V/mm3	H/mm	c0	d0	σm/MPa	wm/mm	C/pF
0	0	0	0	0	0	3.031
155,370	5	0.01955022	0.14669016	0.059	10.268	3.436
415,069	20	0.03537019	0.19413305	0.107	13.589	3.694
908,752	50	0.05875659	0.24695086	0.179	17.286	3.966
1,392,544	80	0.07835133	0.28269779	0.239	19.789	4.190
1,712,554	100	0.09031799	0.30215501	0.275	21.151	4.326
2,507,038	150	0.11785215	0.34171298	0.359	23.920	4.651
3,296,568	200	0.14306985	0.37344014	0.436	26.141	4.953
4,869,168	300	0.19031987	0.42400135	0.580	29.680	5.545
6,436,267	400	0.23500158	0.46421485	0.717	32.495	6.251
8,002,575	500	0.27645352	0.50295479	0.843	35.207	7.114
9,560,993	600	0.31807374	0.53012719	0.970	37.109	8.122
11,129,019	700	0.34882488	0.57852073	1.064	40.496	9.503
12,031,455	750	0.37620298	0.58646151	1.147	41.052	10.904
12,702,326	800	0.39534789	0.60851844	1.206	42.596	13.009

for v = 0.25, in addition to the results of numerical calculation for v = 0.45, which are listed in Table 6. The influence of changing Poisson’s ratio ν on the relationships of the input capacitance C and output volume V is shown in Figure 18, showing that the degree of linearization of the C-V relationships can be improved by increasing the value of Poisson’s ratio ν. In other words, the nonlinearity of the C-V relationships becomes stronger with the decrease of Poisson’s ratio ν. From Figure 18, it can be observed that the nearly-linear segments of the C-V relationships are about 3–8 pF and 15,733,468 mm³ for v = 0.45, 3–6.7 pF and 9,547,325 mm³ for v = 0.35, and 3–6.3 pF and 6,436,267 mm³ for v = 0.25.

5. Concluding Remarks

The main contribution of this paper is that by modifying the geometric equations, the differential-integral equations governing the elastic behavior of the deflected membrane were improved, new and more accurate closed-form solutions were presented, and a new and more accurate mathematical theory for designing membrane deflection-based rain gauges was provided. The newly provided mathematical theory can be used to design and numerically calibrate both nonlinear and linear membrane deflection-based rain gauges. From this study, the following conclusions were drawn.

The classical geometric equations are only applicable to small deflection problems due to the use of an inappropriate assumption, while the geometric equations used here abandoned this inappropriate assumption and fully considered the influence of deflection on geometric relationships, and thus apply to the case of arbitrary deflections.

The ranges of the nearly-linear segments in the nonlinear input–output relationships of membrane deflection-based rain gauges, obtained by using the newly presented mathematical theory, were indeed larger or wider than those obtained by using the previously presented mathematical theory. This leads to greater possibilities for developing membrane deflection-based linear rain gauges.
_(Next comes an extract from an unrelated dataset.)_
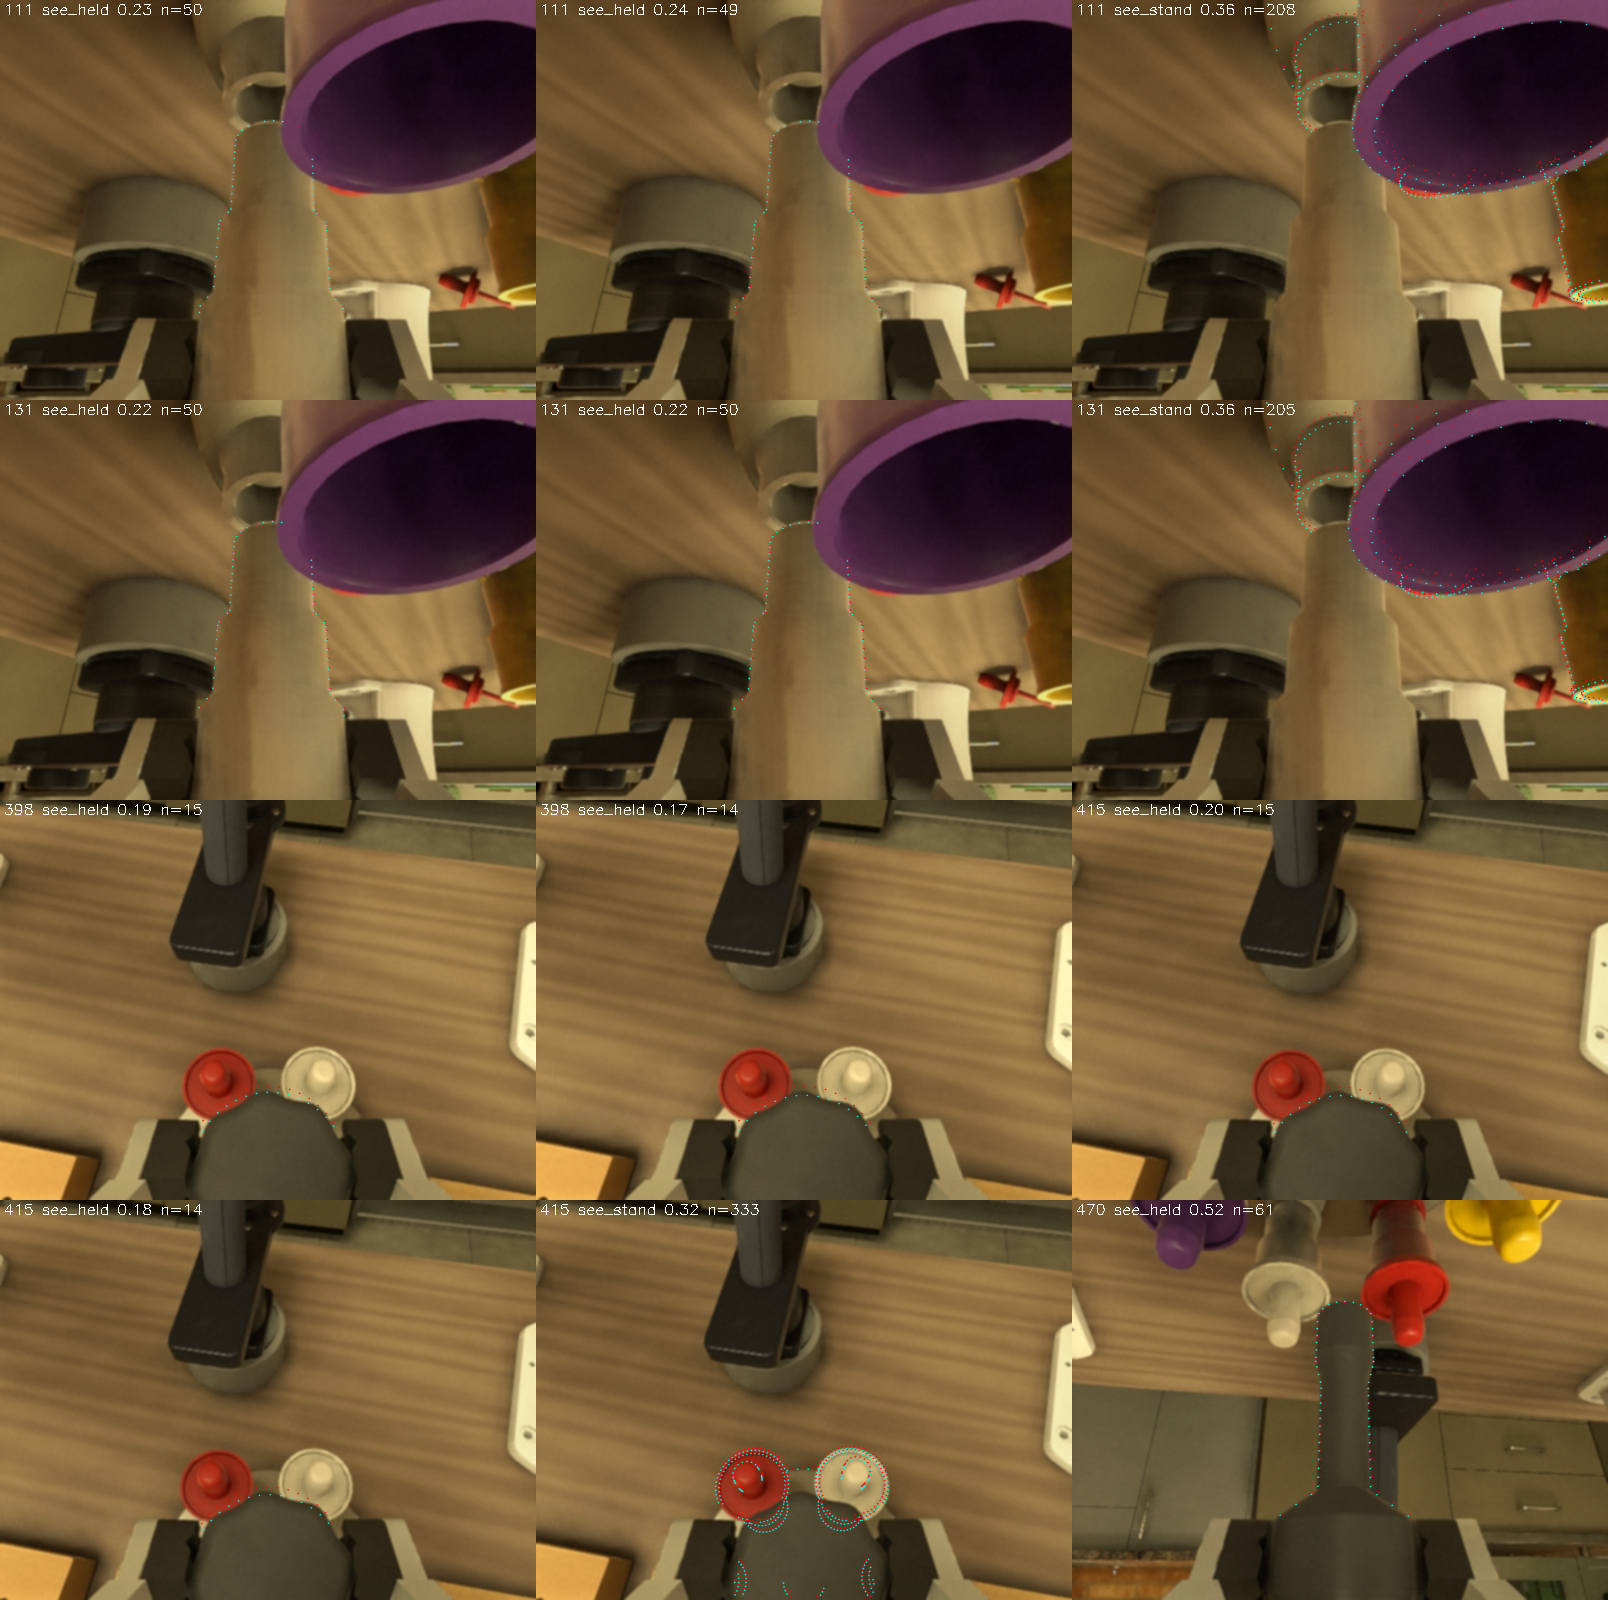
The nonlinear input–output relationships of membrane deflection-based rain gauges can be adjusted by changing some important design parameters, such as Young’s modulus of elasticity E and Poisson’s ratio ν, which provides a direction for selecting an appropriate conductive circular membrane to meet the range requirements of the input capacitance C and output volume V, when designing linear or nonlinear rain gauges.

The work presented here is still in the stage of theoretical design, and the future works will focus on the dynamic problems that may arise when the conductive circular membrane is loaded by the collected rainwater, as well as the fabrication and experimental calibration of the rain gauges. In short, there may be some potential limitations or challenges that need to be addressed.